Combating Wasted Food: Good for the Environment, Good for Your Bottom Line
Here’s a really smart way for businesses – from restaurants to grocery store chains to hotels and more – to boost their bottom lines: Reduce wasted food.
This week we’re holding a week of action on wasted food. It’s all about sustainability – environmentally and economically – and how we meet the needs of today without compromising the ability of future generations to meet the needs of tomorrow.
In 2012, the United States threw away about 35 million tons of food – more than any other type of waste going to landfills. When that wasted food gets to the landfill, it rots, generating methane gas – one of the most potent contributors to climate change. All of this waste also squanders the water, energy, nutrients and money used to transport that food.

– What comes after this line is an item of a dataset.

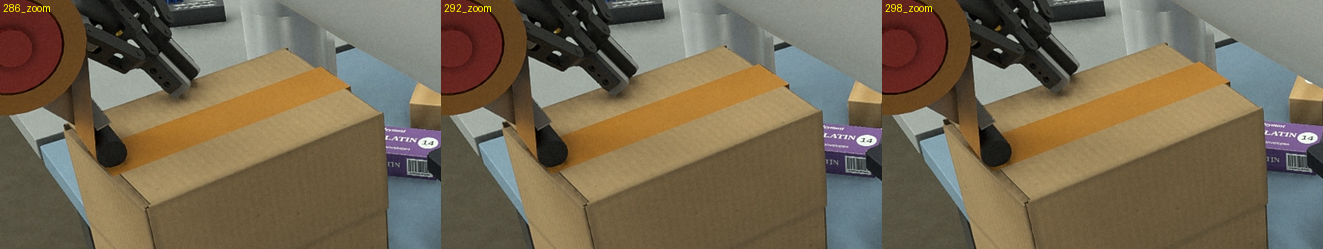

At the same time, many Americans don’t know where their next meal will come from. The U.S. Department of Agriculture estimated that, in 2012, 14 percent of households regularly did not have enough food to live active, healthy lifestyles.
That’s where businesses come in. By making small changes in their food management practices, companies can reduce climate change impacts, feed hungry people and save money, too.
Here are some things your company can do:
- Donate your surplus nutritious food to local food banks and be a leader in reducing hunger. Some businesses can get tax benefits from these donations, too.
- Compost food scraps that aren’t suitable for people to eat, or use anaerobic digestion. Composting improves soil health and reduced the need for more water, fertilizers and pesticides. Commercial anaerobic digestion can reduce the amount of methane and produce renewable energy.
- Reduce the amount of unnecessary food that you buy. This saves purchasing costs and disposal fees, and avoids the environmental impacts of unnecessary food production.
Getting started on some of these good practices might seem like a challenge, so EPA launched the Food Recovery Challenge in 2011. Nearly 800 businesses, leading corporations and organizations are already a part of it. When these organizations join the challenge, they work towards sustainability goals, track progress and can be recognized for their successes.
The organizations that have joined the challenge are making great progress, as are many others. The data show that food donations by the retail sector alone increased by 500 million pounds from 2008 to 2009, and composting of food waste increased by 974,000 tons from 2009 to 2012. That’s like taking 266,000 cars off the road for a year.
But we’re going to need a lot of leaders on this issue, who want to give back to their communities and make positive change. If you’re part of a company, I encourage you to sign up now for the challenge. If you’re a consumer, let your favorite local businesses, national brands and other companies you like know that you want them to participate.
Sustainable food management is socially responsible, environmentally responsible and economically beneficial. Food is too good to waste.